Шипучка растерянно присвистнул. Трудно было оценить, насколько суровым было наказание: в чужую шкуру не влезешь. Сауриалы любили понежиться в лучах дневного светила, но если чешуя пересыхала, то это было неприятно и болезненно. А человеческая кожа — не чешуя, она мягкая и ранимая.
— И что?
— И больше ничего, — бака-ли по-своему истолковал вопрос новичка. — Луций не жесток без причины даже к нам, нечкам, что уж говорить о людях. К тому же, после такого наказания, человек быстрее возвращается в строй, чем после порки. Ланиста не заинтересован в том, чтобы калечить своих рабов. Кто тогда будет выступать и приносить школе деньги? К тому же, Луций умён и понимает, что, в сущности, поступок детёныша ничего не изменил.
— Значит, с ним всё в порядке? — с надеждой переспросил сауриал.
— Можно считать, что да. Здесь не принято дважды наказывать за один и тот же проступок. Хотя, память у Луция очень хорошая. Если наш друг провиниться ещё раз, то ему наверное, назначат более суровое наказание, чем другому ученику за такой же проступок.
— Наш друг? — удивлённо переспросил Шипучка.
Баракл многозначительно моргнул тяжёлыми чешуйчатыми веками.
— Тот, кто помог дракону, друг всем бака-ли, где бы они не находились и кем бы они ни были.
— Неплохо было бы и ему знать об этом.
— Ты хочешь сказать, что он об этом не догадывается?
— Если ему не объяснили, что в башнях прячется стража, то уж вряд ли он знает о том, как бака-ли почитают драконов.
Баракл погрузился в молчание, а потом изрёк:
— Странно всё это. Вы оба — очень странные. И ты, и он.
— Ты сказал, что поможешь детёнышу.
— Я сказал, я — помогу. Но пока что я не вижу, какая помощь от меня может ему понадобиться.
После ужина во двор нечек пожаловал сам ланиста Луций Констанций. Его сопровождали трое стражников, один из которых держал в руке широкий кожаный ошейник и цепи. Не успевшие разместится по комнатам гладиаторы с удивлением и некоторой тревогой.

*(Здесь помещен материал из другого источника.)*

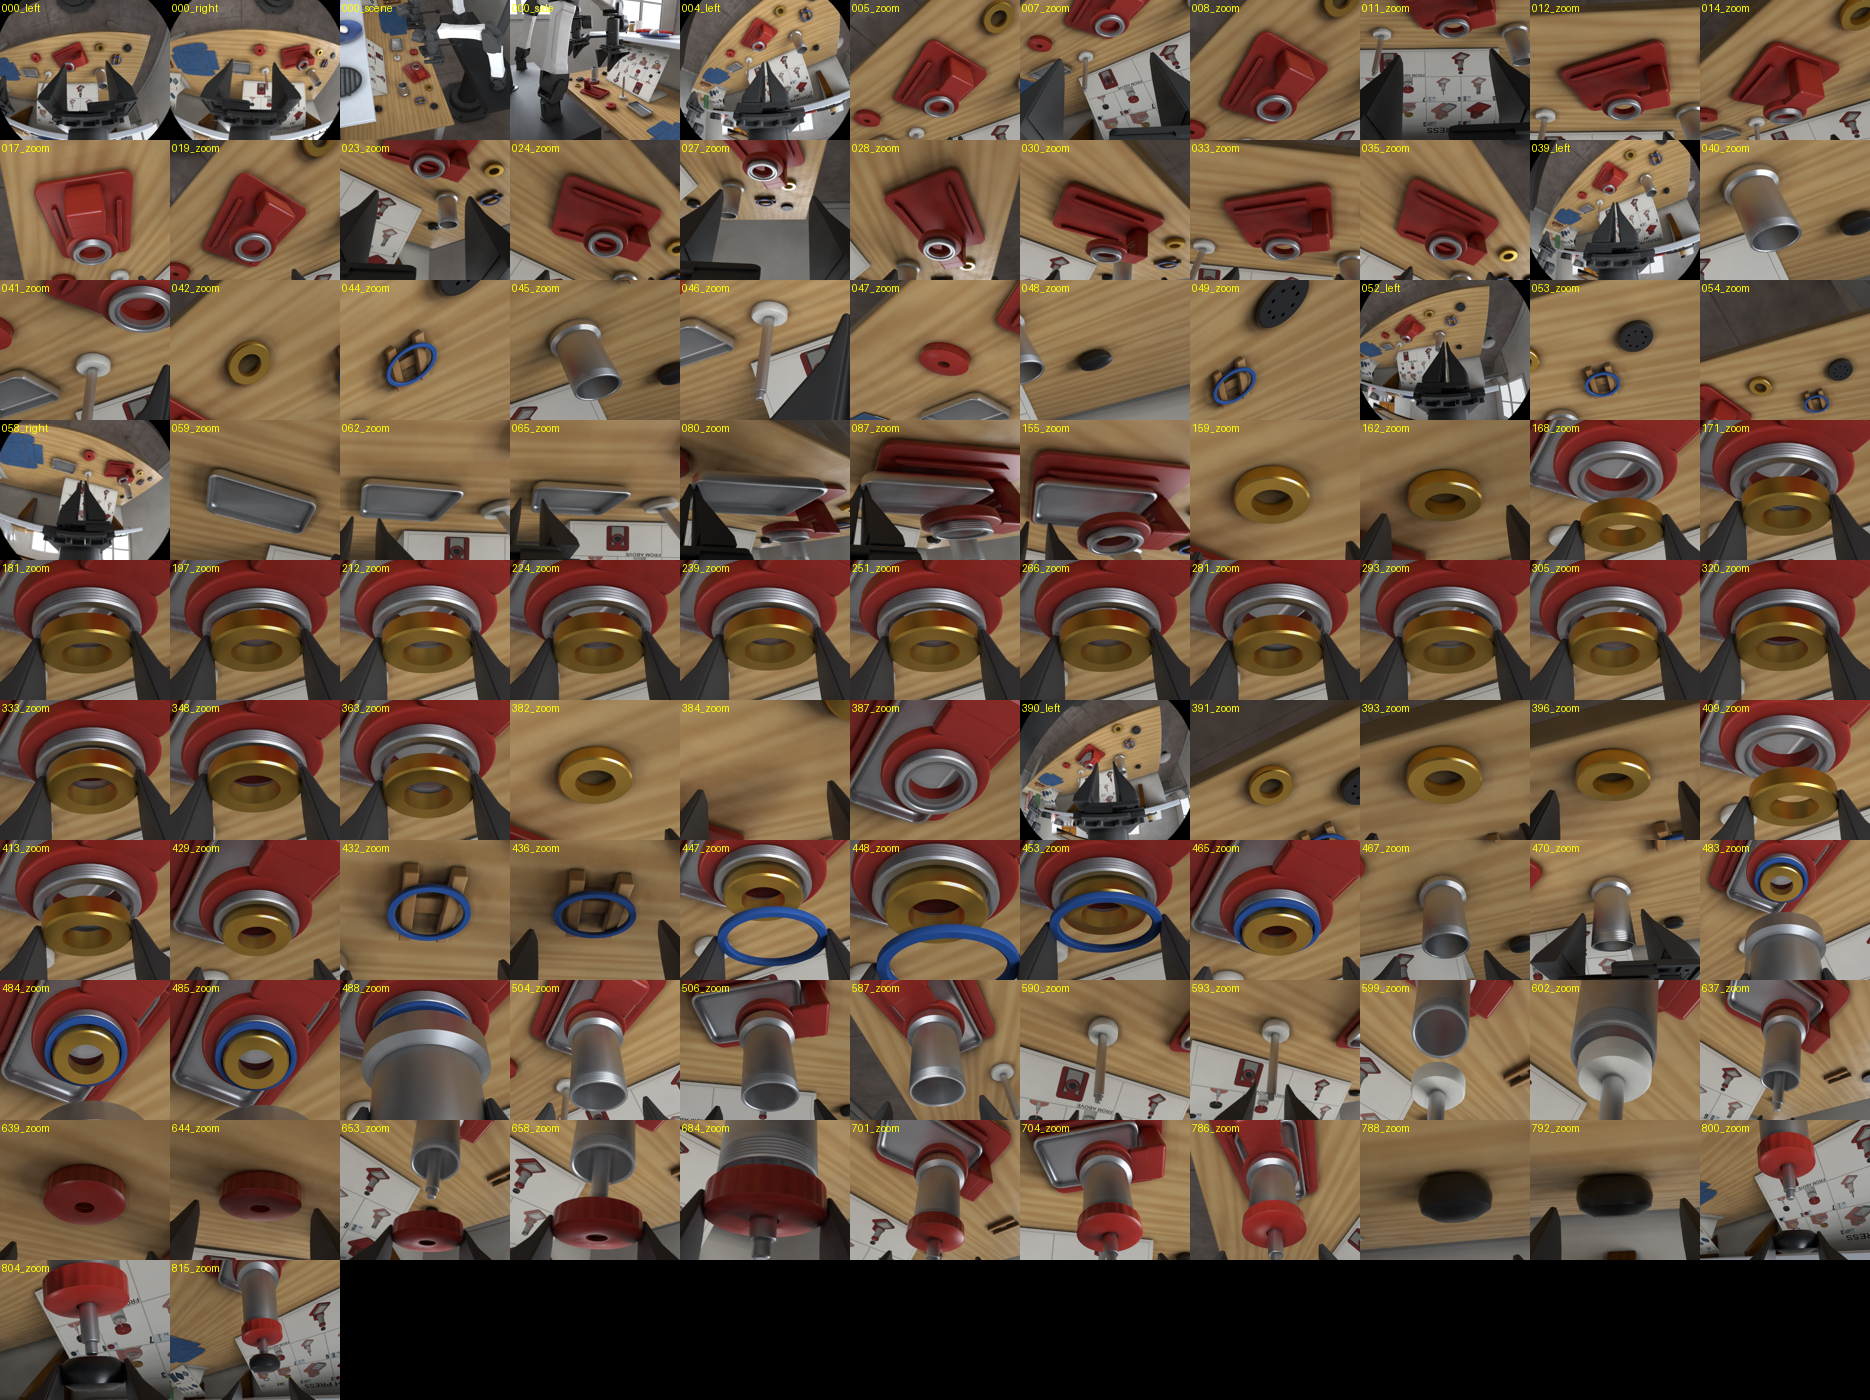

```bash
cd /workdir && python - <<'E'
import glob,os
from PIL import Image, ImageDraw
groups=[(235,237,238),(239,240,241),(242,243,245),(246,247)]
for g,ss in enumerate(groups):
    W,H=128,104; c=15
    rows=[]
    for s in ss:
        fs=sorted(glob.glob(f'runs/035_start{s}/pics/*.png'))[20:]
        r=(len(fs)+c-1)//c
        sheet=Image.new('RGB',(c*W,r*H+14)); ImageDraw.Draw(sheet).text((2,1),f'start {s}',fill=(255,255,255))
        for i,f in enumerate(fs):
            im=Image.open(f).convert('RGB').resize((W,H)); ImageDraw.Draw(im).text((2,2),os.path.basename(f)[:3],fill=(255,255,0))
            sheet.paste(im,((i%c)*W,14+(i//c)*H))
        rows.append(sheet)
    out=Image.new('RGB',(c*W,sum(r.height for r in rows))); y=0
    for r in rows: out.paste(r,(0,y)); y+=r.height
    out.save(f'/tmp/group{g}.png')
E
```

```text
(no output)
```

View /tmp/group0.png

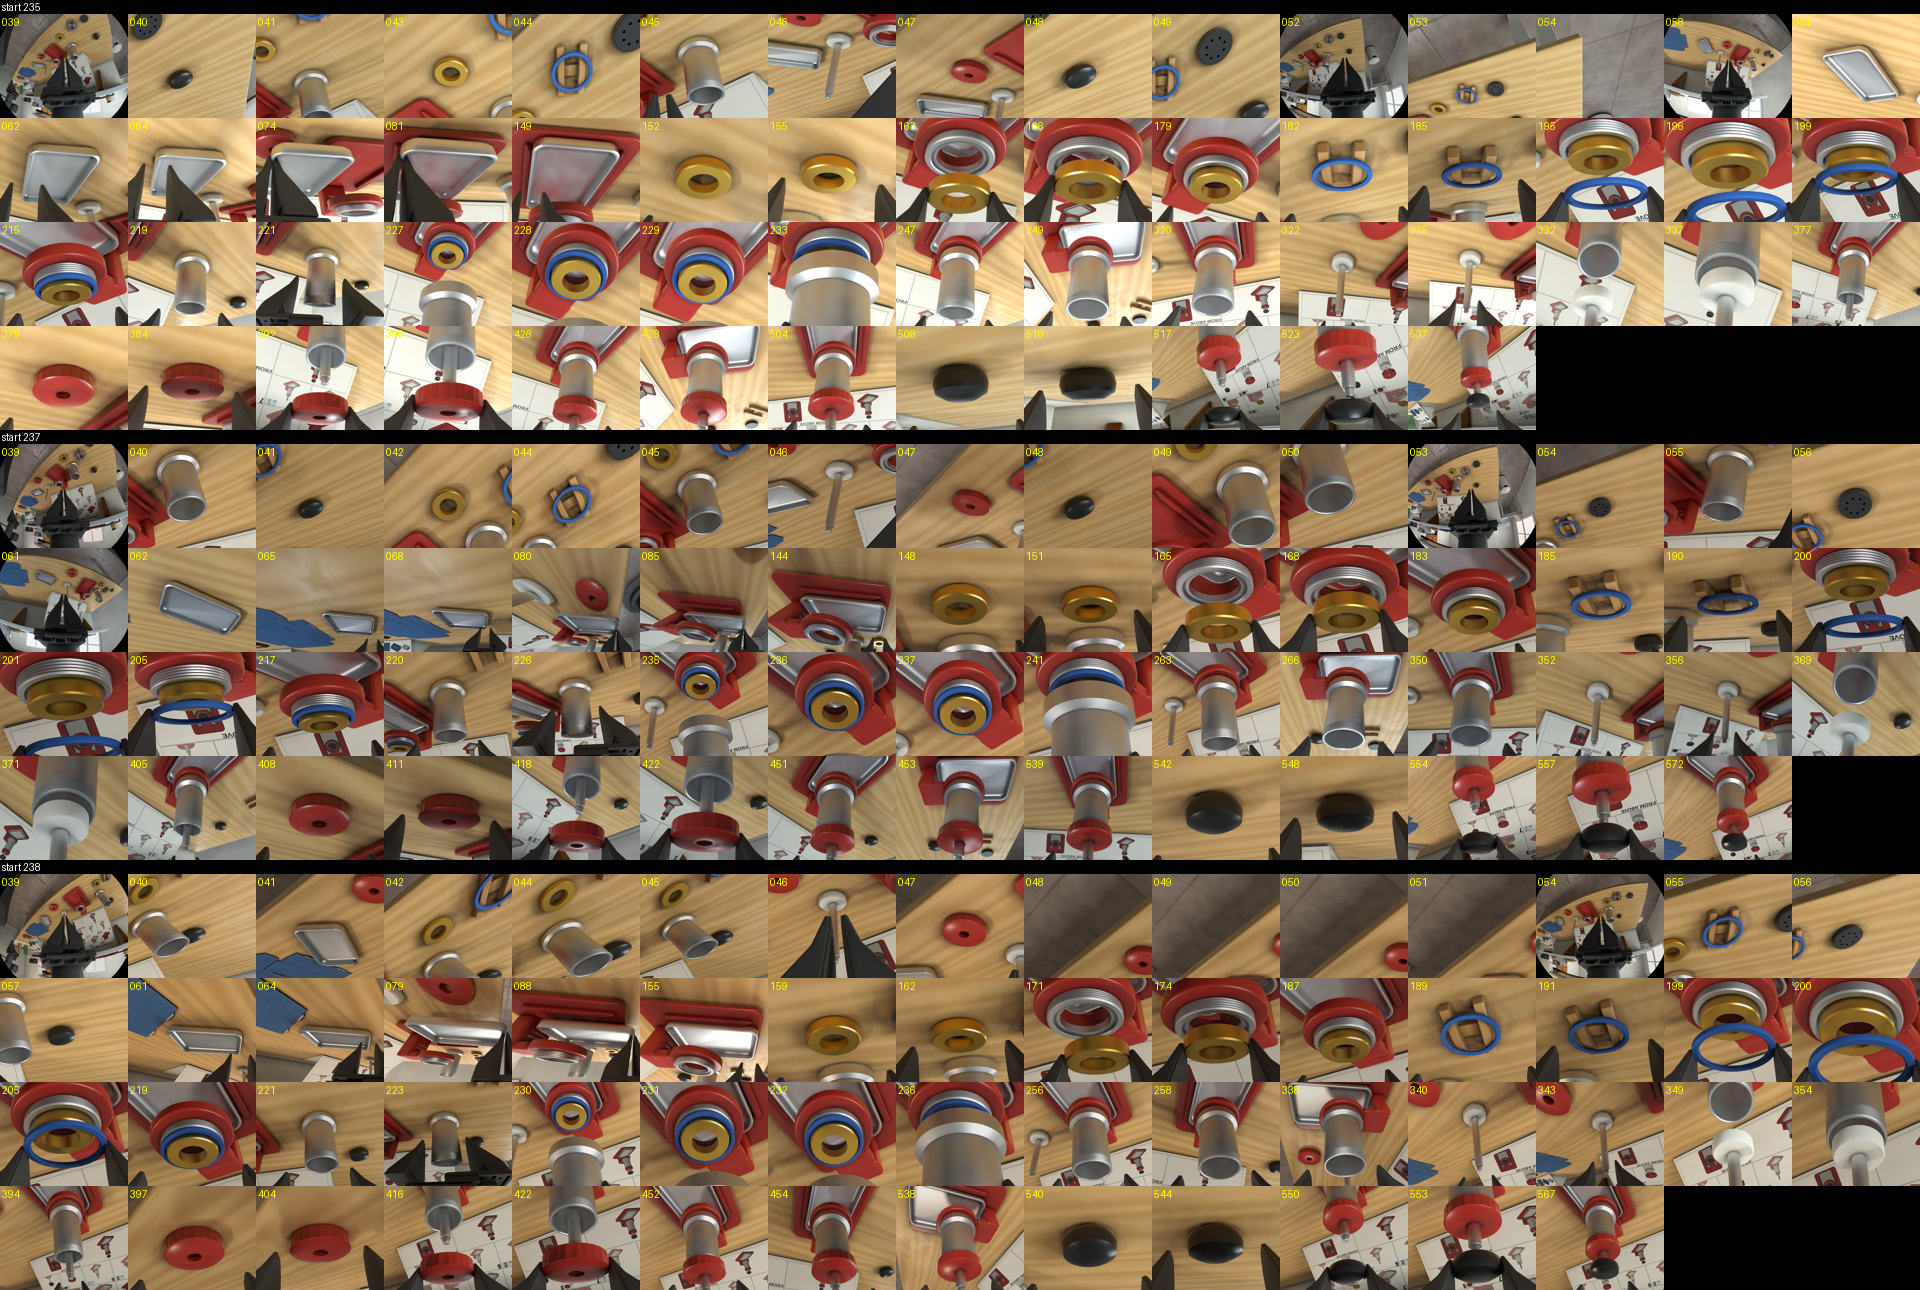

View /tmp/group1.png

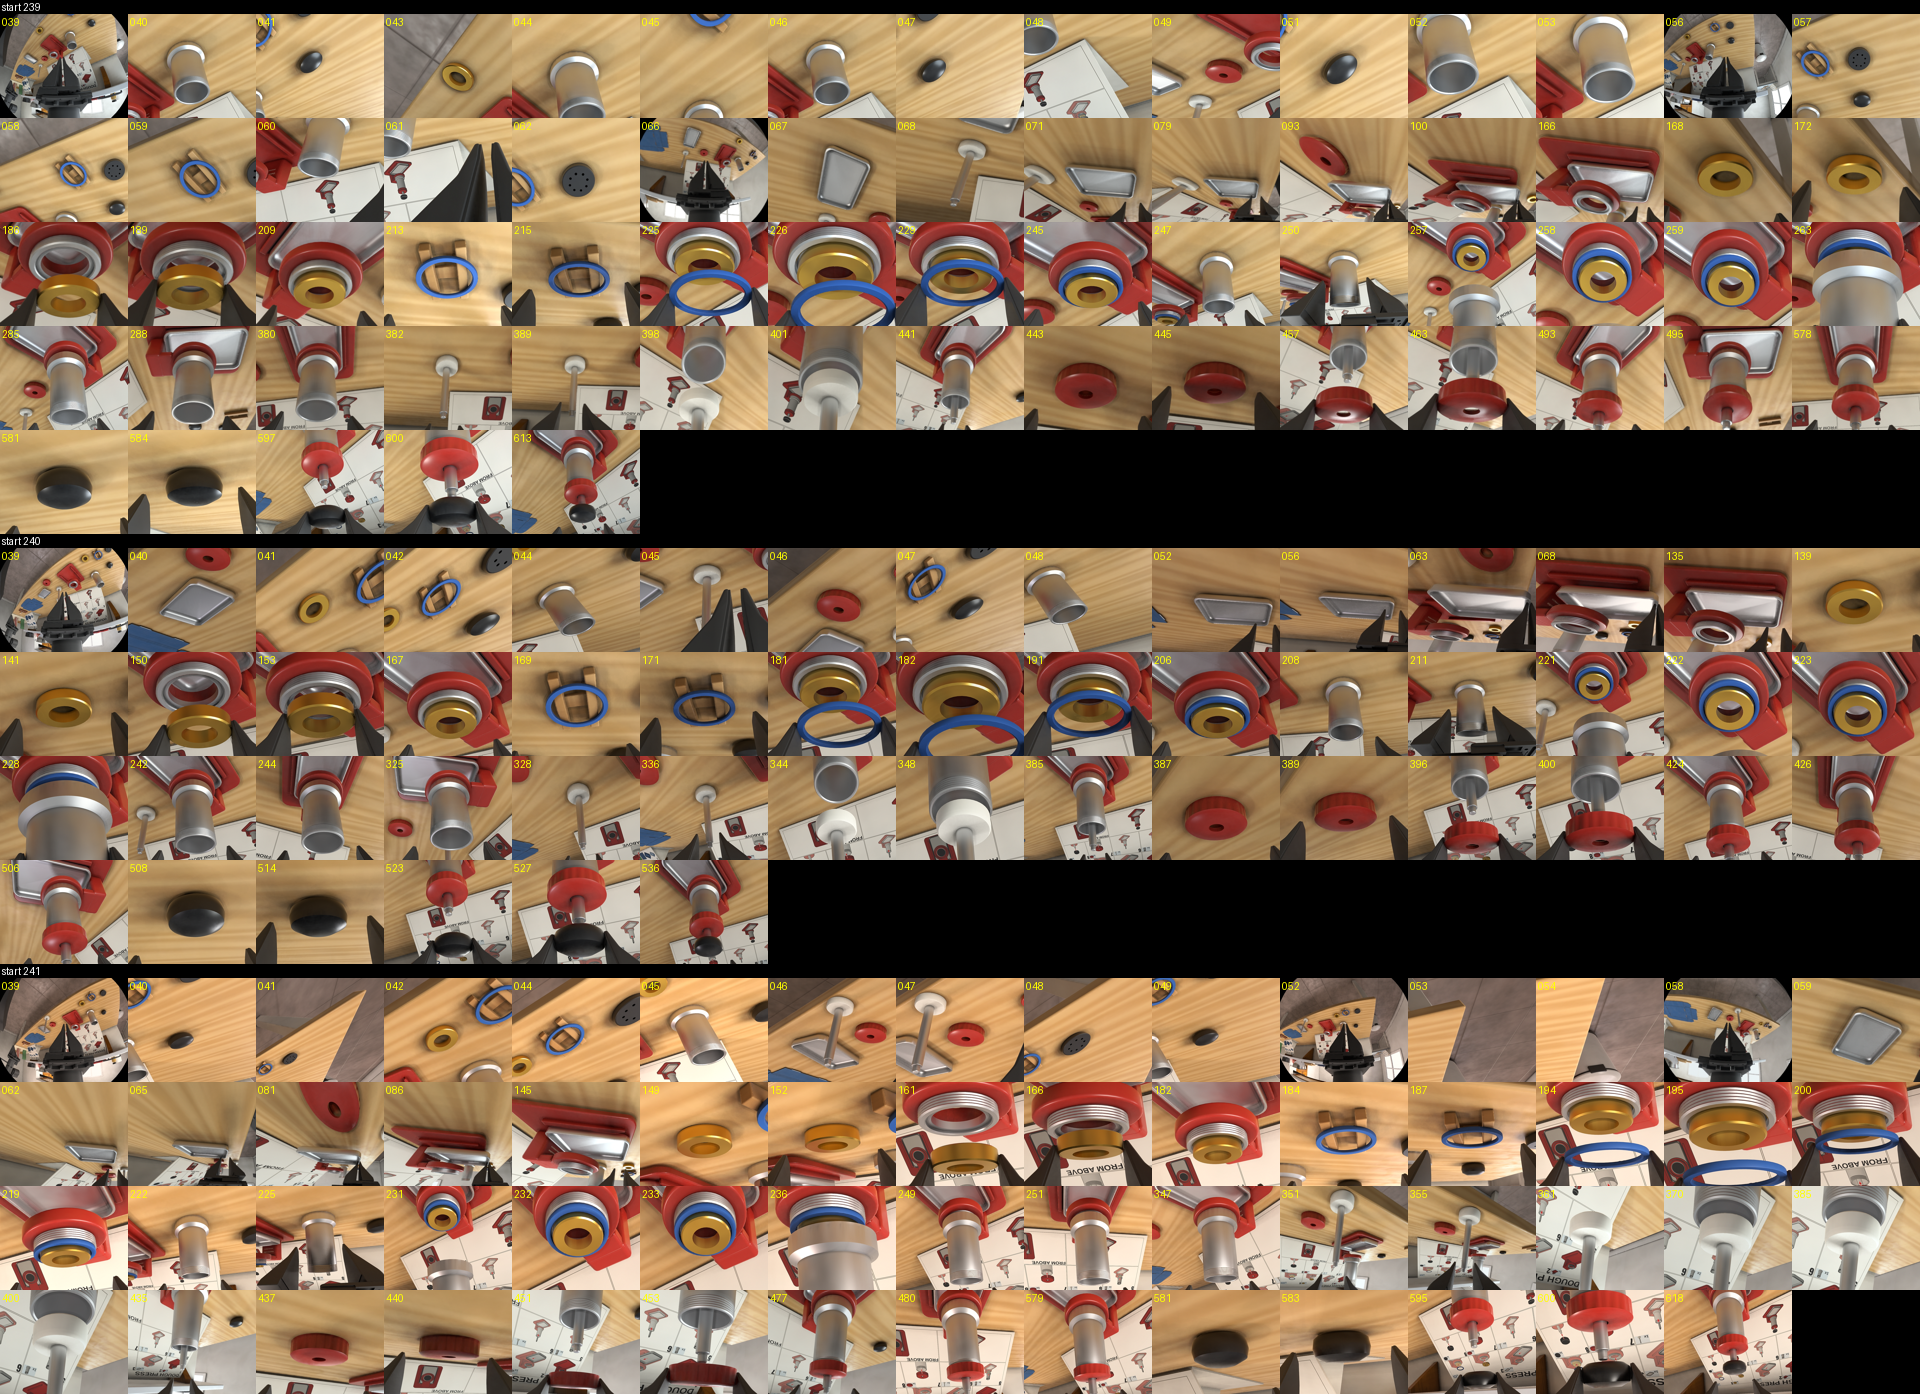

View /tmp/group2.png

— Эй, Шипучий, пойди сюда! — потребовал Луций.
Сауриал подошел к ланисте, с некоторой опаской поглядывая на стражников.
— Будешь сегодня сражаться. Благородный лагат Артоний Корбелий устраивает приём и желает развлечь своих гостей гладиаторским боем. Посмотрим, на что ты способен в бою до смерти.
Внутри у Шипучки словно что-то оборвалось. С того самого момента, когда с мёртвым Ахаром на руках он очутился в этом проклятом мире, вся его жизнь была словно падение в какую-то бездонную яму. Раз за разом он узнавал всё более и более страшные вещи. Раз за разом пытался себя уверить, что происходит ошибка, что жизнь не может быть такой страшной. И раз за разом приходилось выпивать горькую чашу до дна.